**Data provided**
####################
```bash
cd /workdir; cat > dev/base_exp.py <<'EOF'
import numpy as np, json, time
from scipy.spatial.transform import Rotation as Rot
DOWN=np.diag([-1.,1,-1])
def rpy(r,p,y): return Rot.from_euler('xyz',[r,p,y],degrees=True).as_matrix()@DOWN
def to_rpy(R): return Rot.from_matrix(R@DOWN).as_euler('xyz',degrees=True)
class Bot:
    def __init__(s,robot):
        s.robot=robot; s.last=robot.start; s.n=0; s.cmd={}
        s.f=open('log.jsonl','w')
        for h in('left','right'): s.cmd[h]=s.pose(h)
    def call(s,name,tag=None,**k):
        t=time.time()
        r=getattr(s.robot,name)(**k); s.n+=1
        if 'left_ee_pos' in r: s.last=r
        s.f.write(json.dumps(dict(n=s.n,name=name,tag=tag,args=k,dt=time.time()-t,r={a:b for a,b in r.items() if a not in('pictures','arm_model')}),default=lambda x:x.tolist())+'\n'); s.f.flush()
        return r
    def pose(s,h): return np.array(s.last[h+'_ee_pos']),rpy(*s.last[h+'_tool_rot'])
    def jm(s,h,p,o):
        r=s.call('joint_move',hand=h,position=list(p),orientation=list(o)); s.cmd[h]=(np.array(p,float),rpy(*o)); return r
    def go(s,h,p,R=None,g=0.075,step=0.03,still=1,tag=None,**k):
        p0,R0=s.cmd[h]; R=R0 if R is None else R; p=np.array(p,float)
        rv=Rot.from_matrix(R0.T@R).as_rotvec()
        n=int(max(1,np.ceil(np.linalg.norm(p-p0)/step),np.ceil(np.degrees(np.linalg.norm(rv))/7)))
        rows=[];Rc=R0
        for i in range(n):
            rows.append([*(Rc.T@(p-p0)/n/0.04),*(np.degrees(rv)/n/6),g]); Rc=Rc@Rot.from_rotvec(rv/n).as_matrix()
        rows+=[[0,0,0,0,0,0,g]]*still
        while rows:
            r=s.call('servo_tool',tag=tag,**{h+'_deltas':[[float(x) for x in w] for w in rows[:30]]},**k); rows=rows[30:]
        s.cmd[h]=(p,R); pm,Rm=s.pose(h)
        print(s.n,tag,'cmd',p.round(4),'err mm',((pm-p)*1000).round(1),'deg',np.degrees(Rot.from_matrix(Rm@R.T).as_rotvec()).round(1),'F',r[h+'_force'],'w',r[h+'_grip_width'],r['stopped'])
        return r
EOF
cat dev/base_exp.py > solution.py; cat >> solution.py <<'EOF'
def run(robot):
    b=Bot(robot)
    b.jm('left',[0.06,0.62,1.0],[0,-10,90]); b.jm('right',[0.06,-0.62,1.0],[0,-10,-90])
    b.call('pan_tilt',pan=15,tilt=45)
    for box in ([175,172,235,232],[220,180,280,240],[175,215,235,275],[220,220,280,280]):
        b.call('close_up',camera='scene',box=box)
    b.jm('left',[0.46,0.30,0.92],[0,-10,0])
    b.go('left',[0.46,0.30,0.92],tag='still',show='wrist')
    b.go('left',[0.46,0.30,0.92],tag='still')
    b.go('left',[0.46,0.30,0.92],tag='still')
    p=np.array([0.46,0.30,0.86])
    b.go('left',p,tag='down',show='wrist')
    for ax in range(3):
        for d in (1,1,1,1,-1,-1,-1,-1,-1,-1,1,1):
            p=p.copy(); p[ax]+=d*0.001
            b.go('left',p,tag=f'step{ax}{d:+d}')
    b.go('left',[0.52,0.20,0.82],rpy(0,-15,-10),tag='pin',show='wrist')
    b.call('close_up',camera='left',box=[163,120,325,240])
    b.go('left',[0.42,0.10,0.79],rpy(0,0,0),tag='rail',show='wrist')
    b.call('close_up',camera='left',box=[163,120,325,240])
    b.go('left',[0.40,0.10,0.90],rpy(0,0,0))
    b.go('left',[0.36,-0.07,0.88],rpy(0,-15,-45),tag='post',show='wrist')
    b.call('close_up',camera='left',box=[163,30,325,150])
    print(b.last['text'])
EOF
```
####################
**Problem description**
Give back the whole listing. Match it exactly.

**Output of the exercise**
```bash
cd /workdir; cat > dev/base_exp.py <<'EOF'
import numpy as np, json, time
from scipy.spatial.transform import Rotation as Rot
DOWN=np.diag([-1.,1,-1])
def rpy(r,p,y): return Rot.from_euler('xyz',[r,p,y],degrees=True).as_matrix()@DOWN
def to_rpy(R): return Rot.from_matrix(R@DOWN).as_euler('xyz',degrees=True)
class Bot:
    def __init__(s,robot):
        s.robot=robot; s.last=robot.start; s.n=0; s.cmd={}
        s.f=open('log.jsonl','w')
        for h in('left','right'): s.cmd[h]=s.pose(h)
    def call(s,name,tag=None,**k):
        t=time.time()
        r=getattr(s.robot,name)(**k); s.n+=1
        if 'left_ee_pos' in r: s.last=r
        s.f.write(json.dumps(dict(n=s.n,name=name,tag=tag,args=k,dt=time.time()-t,r={a:b for a,b in r.items() if a not in('pictures','arm_model')}),default=lambda x:x.tolist())+'\n'); s.f.flush()
        return r
    def pose(s,h): return np.array(s.last[h+'_ee_pos']),rpy(*s.last[h+'_tool_rot'])
    def jm(s,h,p,o):
        r=s.call('joint_move',hand=h,position=list(p),orientation=list(o)); s.cmd[h]=(np.array(p,float),rpy(*o)); return r
    def go(s,h,p,R=None,g=0.075,step=0.03,still=1,tag=None,**k):
        p0,R0=s.cmd[h]; R=R0 if R is None else R; p=np.array(p,float)
        rv=Rot.from_matrix(R0.T@R).as_rotvec()
        n=int(max(1,np.ceil(np.linalg.norm(p-p0)/step),np.ceil(np.degrees(np.linalg.norm(rv))/7)))
        rows=[];Rc=R0
        for i in range(n):
            rows.append([*(Rc.T@(p-p0)/n/0.04),*(np.degrees(rv)/n/6),g]); Rc=Rc@Rot.from_rotvec(rv/n).as_matrix()
        rows+=[[0,0,0,0,0,0,g]]*still
        while rows:
            r=s.call('servo_tool',tag=tag,**{h+'_deltas':[[float(x) for x in w] for w in rows[:30]]},**k); rows=rows[30:]
        s.cmd[h]=(p,R); pm,Rm=s.pose(h)
        print(s.n,tag,'cmd',p.round(4),'err mm',((pm-p)*1000).round(1),'deg',np.degrees(Rot.from_matrix(Rm@R.T).as_rotvec()).round(1),'F',r[h+'_force'],'w',r[h+'_grip_width'],r['stopped'])
        return r
EOF
cat dev/base_exp.py > solution.py; cat >> solution.py <<'EOF'
def run(robot):
    b=Bot(robot)
    b.jm('left',[0.06,0.62,1.0],[0,-10,90]); b.jm('right',[0.06,-0.62,1.0],[0,-10,-90])
    b.call('pan_tilt',pan=15,tilt=45)
    for box in ([175,172,235,232],[220,180,280,240],[175,215,235,275],[220,220,280,280]):
        b.call('close_up',camera='scene',box=box)
    b.jm('left',[0.46,0.30,0.92],[0,-10,0])
    b.go('left',[0.46,0.30,0.92],tag='still',show='wrist')
    b.go('left',[0.46,0.30,0.92],tag='still')
    b.go('left',[0.46,0.30,0.92],tag='still')
    p=np.array([0.46,0.30,0.86])
    b.go('left',p,tag='down',show='wrist')
    for ax in range(3):
        for d in (1,1,1,1,-1,-1,-1,-1,-1,-1,1,1):
            p=p.copy(); p[ax]+=d*0.001
            b.go('left',p,tag=f'step{ax}{d:+d}')
    b.go('left',[0.52,0.20,0.82],rpy(0,-15,-10),tag='pin',show='wrist')
    b.call('close_up',camera='left',box=[163,120,325,240])
    b.go('left',[0.42,0.10,0.79],rpy(0,0,0),tag='rail',show='wrist')
    b.call('close_up',camera='left',box=[163,120,325,240])
    b.go('left',[0.40,0.10,0.90],rpy(0,0,0))
    b.go('left',[0.36,-0.07,0.88],rpy(0,-15,-45),tag='post',show='wrist')
    b.call('close_up',camera='left',box=[163,30,325,150])
    print(b.last['text'])
EOF
```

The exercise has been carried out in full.